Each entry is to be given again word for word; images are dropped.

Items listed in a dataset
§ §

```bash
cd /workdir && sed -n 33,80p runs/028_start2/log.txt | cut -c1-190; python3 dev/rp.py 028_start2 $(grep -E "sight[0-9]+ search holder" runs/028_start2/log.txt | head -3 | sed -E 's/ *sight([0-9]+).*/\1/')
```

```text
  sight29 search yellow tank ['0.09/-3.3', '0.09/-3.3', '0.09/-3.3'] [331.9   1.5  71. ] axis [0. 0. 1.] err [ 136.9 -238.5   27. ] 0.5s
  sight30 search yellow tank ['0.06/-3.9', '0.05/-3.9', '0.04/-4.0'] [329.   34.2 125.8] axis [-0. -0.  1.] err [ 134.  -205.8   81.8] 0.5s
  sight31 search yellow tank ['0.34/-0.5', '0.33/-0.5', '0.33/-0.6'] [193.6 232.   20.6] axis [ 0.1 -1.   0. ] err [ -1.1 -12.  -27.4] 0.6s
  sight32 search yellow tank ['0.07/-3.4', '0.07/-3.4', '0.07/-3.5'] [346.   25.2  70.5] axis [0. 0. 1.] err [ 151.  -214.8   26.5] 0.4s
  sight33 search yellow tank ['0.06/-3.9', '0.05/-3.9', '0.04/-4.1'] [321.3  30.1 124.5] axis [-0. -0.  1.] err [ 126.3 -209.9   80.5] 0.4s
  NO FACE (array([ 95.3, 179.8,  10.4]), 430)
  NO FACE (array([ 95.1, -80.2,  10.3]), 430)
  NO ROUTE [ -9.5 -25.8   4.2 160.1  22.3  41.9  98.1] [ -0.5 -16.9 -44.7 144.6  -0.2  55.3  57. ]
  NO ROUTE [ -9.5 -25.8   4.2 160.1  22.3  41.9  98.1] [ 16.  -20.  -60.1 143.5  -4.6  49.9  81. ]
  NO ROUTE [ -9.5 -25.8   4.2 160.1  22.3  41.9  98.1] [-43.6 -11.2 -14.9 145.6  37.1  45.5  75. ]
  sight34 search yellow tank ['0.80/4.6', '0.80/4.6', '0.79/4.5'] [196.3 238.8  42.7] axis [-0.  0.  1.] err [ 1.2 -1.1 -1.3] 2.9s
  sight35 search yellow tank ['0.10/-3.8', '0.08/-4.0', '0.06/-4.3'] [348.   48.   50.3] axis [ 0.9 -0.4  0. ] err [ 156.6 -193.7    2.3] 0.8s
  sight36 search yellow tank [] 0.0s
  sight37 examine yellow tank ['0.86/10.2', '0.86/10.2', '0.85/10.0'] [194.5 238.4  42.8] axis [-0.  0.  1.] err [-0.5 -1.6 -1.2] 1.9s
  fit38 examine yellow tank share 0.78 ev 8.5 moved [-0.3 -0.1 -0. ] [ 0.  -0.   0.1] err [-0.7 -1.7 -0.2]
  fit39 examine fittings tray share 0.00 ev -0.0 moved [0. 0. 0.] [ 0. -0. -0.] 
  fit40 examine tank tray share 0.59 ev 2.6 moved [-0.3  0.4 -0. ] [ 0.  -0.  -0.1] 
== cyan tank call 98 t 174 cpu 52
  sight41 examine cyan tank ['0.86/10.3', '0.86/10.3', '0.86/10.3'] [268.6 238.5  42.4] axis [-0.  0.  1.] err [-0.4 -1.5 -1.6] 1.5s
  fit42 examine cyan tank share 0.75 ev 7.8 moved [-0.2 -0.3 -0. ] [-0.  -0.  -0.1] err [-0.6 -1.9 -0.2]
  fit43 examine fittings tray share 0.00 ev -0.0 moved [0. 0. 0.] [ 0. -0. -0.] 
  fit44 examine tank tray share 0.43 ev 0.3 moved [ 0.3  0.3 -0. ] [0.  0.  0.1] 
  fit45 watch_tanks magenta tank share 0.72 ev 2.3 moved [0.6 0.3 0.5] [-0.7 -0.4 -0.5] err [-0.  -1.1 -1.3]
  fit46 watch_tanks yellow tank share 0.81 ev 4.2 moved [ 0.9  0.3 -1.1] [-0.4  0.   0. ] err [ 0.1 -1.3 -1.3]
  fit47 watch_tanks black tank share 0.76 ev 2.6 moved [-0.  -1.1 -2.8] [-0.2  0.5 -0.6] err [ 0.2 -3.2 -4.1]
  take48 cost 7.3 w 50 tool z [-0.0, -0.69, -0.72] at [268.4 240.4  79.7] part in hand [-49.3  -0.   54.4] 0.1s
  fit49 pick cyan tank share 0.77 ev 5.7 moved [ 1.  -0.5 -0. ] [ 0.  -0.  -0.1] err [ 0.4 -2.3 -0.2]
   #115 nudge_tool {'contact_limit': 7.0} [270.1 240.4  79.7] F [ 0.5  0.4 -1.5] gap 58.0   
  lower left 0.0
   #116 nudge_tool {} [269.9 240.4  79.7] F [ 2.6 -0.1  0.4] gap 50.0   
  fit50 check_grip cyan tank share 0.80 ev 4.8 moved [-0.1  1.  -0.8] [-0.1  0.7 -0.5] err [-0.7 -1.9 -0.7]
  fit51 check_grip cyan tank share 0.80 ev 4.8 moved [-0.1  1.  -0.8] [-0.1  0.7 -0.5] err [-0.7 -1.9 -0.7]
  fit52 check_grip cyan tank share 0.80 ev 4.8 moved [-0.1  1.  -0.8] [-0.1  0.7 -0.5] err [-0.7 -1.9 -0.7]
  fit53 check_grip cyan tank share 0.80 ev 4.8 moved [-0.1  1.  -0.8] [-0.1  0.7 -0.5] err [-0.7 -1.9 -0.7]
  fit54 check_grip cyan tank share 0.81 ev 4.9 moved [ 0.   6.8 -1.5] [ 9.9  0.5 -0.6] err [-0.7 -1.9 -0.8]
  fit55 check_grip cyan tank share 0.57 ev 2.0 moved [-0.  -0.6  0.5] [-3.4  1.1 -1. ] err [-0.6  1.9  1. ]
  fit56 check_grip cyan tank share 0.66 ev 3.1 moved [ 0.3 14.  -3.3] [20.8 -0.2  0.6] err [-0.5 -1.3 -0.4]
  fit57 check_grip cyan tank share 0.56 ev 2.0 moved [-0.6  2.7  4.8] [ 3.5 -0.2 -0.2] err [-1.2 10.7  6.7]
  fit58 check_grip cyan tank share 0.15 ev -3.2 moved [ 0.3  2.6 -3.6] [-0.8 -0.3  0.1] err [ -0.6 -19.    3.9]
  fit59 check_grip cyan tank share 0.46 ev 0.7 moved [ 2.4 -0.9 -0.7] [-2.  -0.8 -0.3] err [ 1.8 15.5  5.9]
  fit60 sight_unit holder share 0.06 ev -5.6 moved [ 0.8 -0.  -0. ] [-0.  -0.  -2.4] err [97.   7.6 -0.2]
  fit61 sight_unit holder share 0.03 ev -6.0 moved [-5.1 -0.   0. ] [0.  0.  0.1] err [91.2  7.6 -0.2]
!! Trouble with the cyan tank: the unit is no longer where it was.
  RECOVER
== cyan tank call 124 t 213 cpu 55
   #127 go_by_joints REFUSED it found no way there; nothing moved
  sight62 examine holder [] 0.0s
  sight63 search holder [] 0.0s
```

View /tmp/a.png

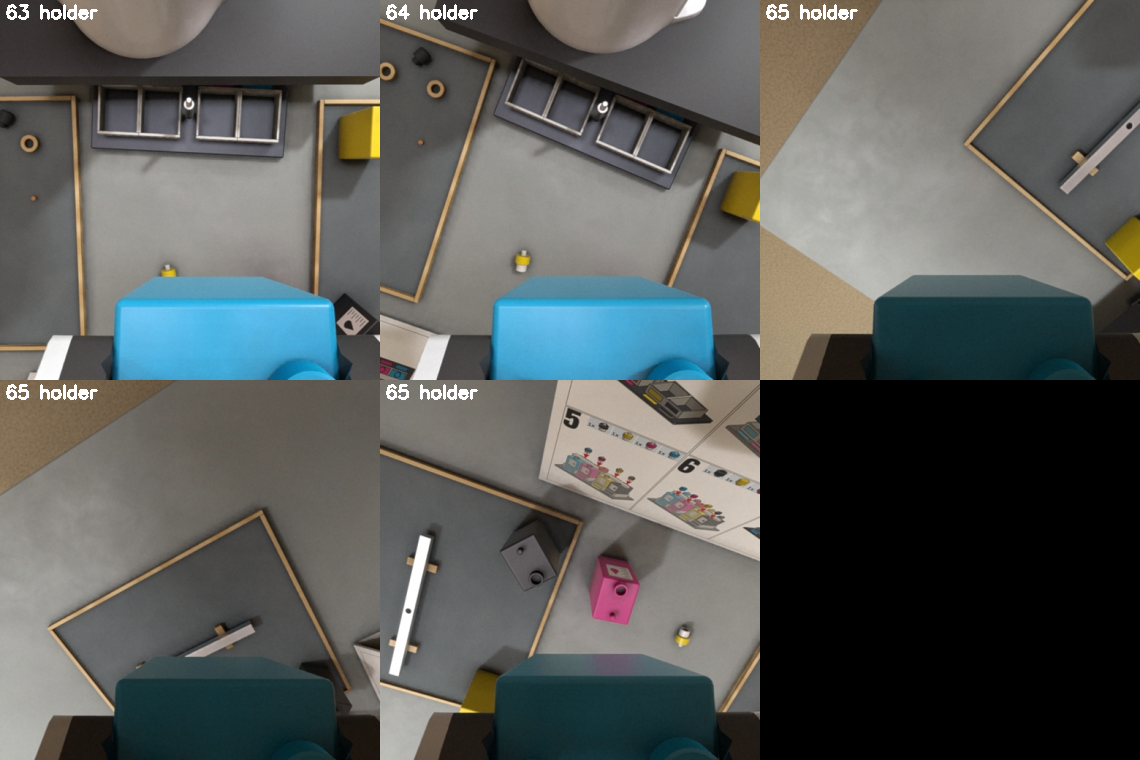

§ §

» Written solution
```bash
cd /workdir && sed -n 33,80p runs/028_start2/log.txt | cut -c1-190; python3 dev/rp.py 028_start2 $(grep -E "sight[0-9]+ search holder" runs/028_start2/log.txt | head -3 | sed -E 's/ *sight([0-9]+).*/\1/')
```

```text
  sight29 search yellow tank ['0.09/-3.3', '0.09/-3.3', '0.09/-3.3'] [331.9   1.5  71. ] axis [0. 0. 1.] err [ 136.9 -238.5   27. ] 0.5s
  sight30 search yellow tank ['0.06/-3.9', '0.05/-3.9', '0.04/-4.0'] [329.   34.2 125.8] axis [-0. -0.  1.] err [ 134.  -205.8   81.8] 0.5s
  sight31 search yellow tank ['0.34/-0.5', '0.33/-0.5', '0.33/-0.6'] [193.6 232.   20.6] axis [ 0.1 -1.   0. ] err [ -1.1 -12.  -27.4] 0.6s
  sight32 search yellow tank ['0.07/-3.4', '0.07/-3.4', '0.07/-3.5'] [346.   25.2  70.5] axis [0. 0. 1.] err [ 151.  -214.8   26.5] 0.4s
  sight33 search yellow tank ['0.06/-3.9', '0.05/-3.9', '0.04/-4.1'] [321.3  30.1 124.5] axis [-0. -0.  1.] err [ 126.3 -209.9   80.5] 0.4s
  NO FACE (array([ 95.3, 179.8,  10.4]), 430)
  NO FACE (array([ 95.1, -80.2,  10.3]), 430)
  NO ROUTE [ -9.5 -25.8   4.2 160.1  22.3  41.9  98.1] [ -0.5 -16.9 -44.7 144.6  -0.2  55.3  57. ]
  NO ROUTE [ -9.5 -25.8   4.2 160.1  22.3  41.9  98.1] [ 16.  -20.  -60.1 143.5  -4.6  49.9  81. ]
  NO ROUTE [ -9.5 -25.8   4.2 160.1  22.3  41.9  98.1] [-43.6 -11.2 -14.9 145.6  37.1  45.5  75. ]
  sight34 search yellow tank ['0.80/4.6', '0.80/4.6', '0.79/4.5'] [196.3 238.8  42.7] axis [-0.  0.  1.] err [ 1.2 -1.1 -1.3] 2.9s
  sight35 search yellow tank ['0.10/-3.8', '0.08/-4.0', '0.06/-4.3'] [348.   48.   50.3] axis [ 0.9 -0.4  0. ] err [ 156.6 -193.7    2.3] 0.8s
  sight36 search yellow tank [] 0.0s
  sight37 examine yellow tank ['0.86/10.2', '0.86/10.2', '0.85/10.0'] [194.5 238.4  42.8] axis [-0.  0.  1.] err [-0.5 -1.6 -1.2] 1.9s
  fit38 examine yellow tank share 0.78 ev 8.5 moved [-0.3 -0.1 -0. ] [ 0.  -0.   0.1] err [-0.7 -1.7 -0.2]
  fit39 examine fittings tray share 0.00 ev -0.0 moved [0. 0. 0.] [ 0. -0. -0.] 
  fit40 examine tank tray share 0.59 ev 2.6 moved [-0.3  0.4 -0. ] [ 0.  -0.  -0.1] 
== cyan tank call 98 t 174 cpu 52
  sight41 examine cyan tank ['0.86/10.3', '0.86/10.3', '0.86/10.3'] [268.6 238.5  42.4] axis [-0.  0.  1.] err [-0.4 -1.5 -1.6] 1.5s
  fit42 examine cyan tank share 0.75 ev 7.8 moved [-0.2 -0.3 -0. ] [-0.  -0.  -0.1] err [-0.6 -1.9 -0.2]
  fit43 examine fittings tray share 0.00 ev -0.0 moved [0. 0. 0.] [ 0. -0. -0.] 
  fit44 examine tank tray share 0.43 ev 0.3 moved [ 0.3  0.3 -0. ] [0.  0.  0.1] 
  fit45 watch_tanks magenta tank share 0.72 ev 2.3 moved [0.6 0.3 0.5] [-0.7 -0.4 -0.5] err [-0.  -1.1 -1.3]
  fit46 watch_tanks yellow tank share 0.81 ev 4.2 moved [ 0.9  0.3 -1.1] [-0.4  0.   0. ] err [ 0.1 -1.3 -1.3]
  fit47 watch_tanks black tank share 0.76 ev 2.6 moved [-0.  -1.1 -2.8] [-0.2  0.5 -0.6] err [ 0.2 -3.2 -4.1]
  take48 cost 7.3 w 50 tool z [-0.0, -0.69, -0.72] at [268.4 240.4  79.7] part in hand [-49.3  -0.   54.4] 0.1s
  fit49 pick cyan tank share 0.77 ev 5.7 moved [ 1.  -0.5 -0. ] [ 0.  -0.  -0.1] err [ 0.4 -2.3 -0.2]
   #115 nudge_tool {'contact_limit': 7.0} [270.1 240.4  79.7] F [ 0.5  0.4 -1.5] gap 58.0   
  lower left 0.0
   #116 nudge_tool {} [269.9 240.4  79.7] F [ 2.6 -0.1  0.4] gap 50.0   
  fit50 check_grip cyan tank share 0.80 ev 4.8 moved [-0.1  1.  -0.8] [-0.1  0.7 -0.5] err [-0.7 -1.9 -0.7]
  fit51 check_grip cyan tank share 0.80 ev 4.8 moved [-0.1  1.  -0.8] [-0.1  0.7 -0.5] err [-0.7 -1.9 -0.7]
  fit52 check_grip cyan tank share 0.80 ev 4.8 moved [-0.1  1.  -0.8] [-0.1  0.7 -0.5] err [-0.7 -1.9 -0.7]
  fit53 check_grip cyan tank share 0.80 ev 4.8 moved [-0.1  1.  -0.8] [-0.1  0.7 -0.5] err [-0.7 -1.9 -0.7]
  fit54 check_grip cyan tank share 0.81 ev 4.9 moved [ 0.   6.8 -1.5] [ 9.9  0.5 -0.6] err [-0.7 -1.9 -0.8]
  fit55 check_grip cyan tank share 0.57 ev 2.0 moved [-0.  -0.6  0.5] [-3.4  1.1 -1. ] err [-0.6  1.9  1. ]
  fit56 check_grip cyan tank share 0.66 ev 3.1 moved [ 0.3 14.  -3.3] [20.8 -0.2  0.6] err [-0.5 -1.3 -0.4]
  fit57 check_grip cyan tank share 0.56 ev 2.0 moved [-0.6  2.7  4.8] [ 3.5 -0.2 -0.2] err [-1.2 10.7  6.7]
  fit58 check_grip cyan tank share 0.15 ev -3.2 moved [ 0.3  2.6 -3.6] [-0.8 -0.3  0.1] err [ -0.6 -19.    3.9]
  fit59 check_grip cyan tank share 0.46 ev 0.7 moved [ 2.4 -0.9 -0.7] [-2.  -0.8 -0.3] err [ 1.8 15.5  5.9]
  fit60 sight_unit holder share 0.06 ev -5.6 moved [ 0.8 -0.  -0. ] [-0.  -0.  -2.4] err [97.   7.6 -0.2]
  fit61 sight_unit holder share 0.03 ev -6.0 moved [-5.1 -0.   0. ] [0.  0.  0.1] err [91.2  7.6 -0.2]
!! Trouble with the cyan tank: the unit is no longer where it was.
  RECOVER
== cyan tank call 124 t 213 cpu 55
   #127 go_by_joints REFUSED it found no way there; nothing moved
  sight62 examine holder [] 0.0s
  sight63 search holder [] 0.0s
```

View /tmp/a.png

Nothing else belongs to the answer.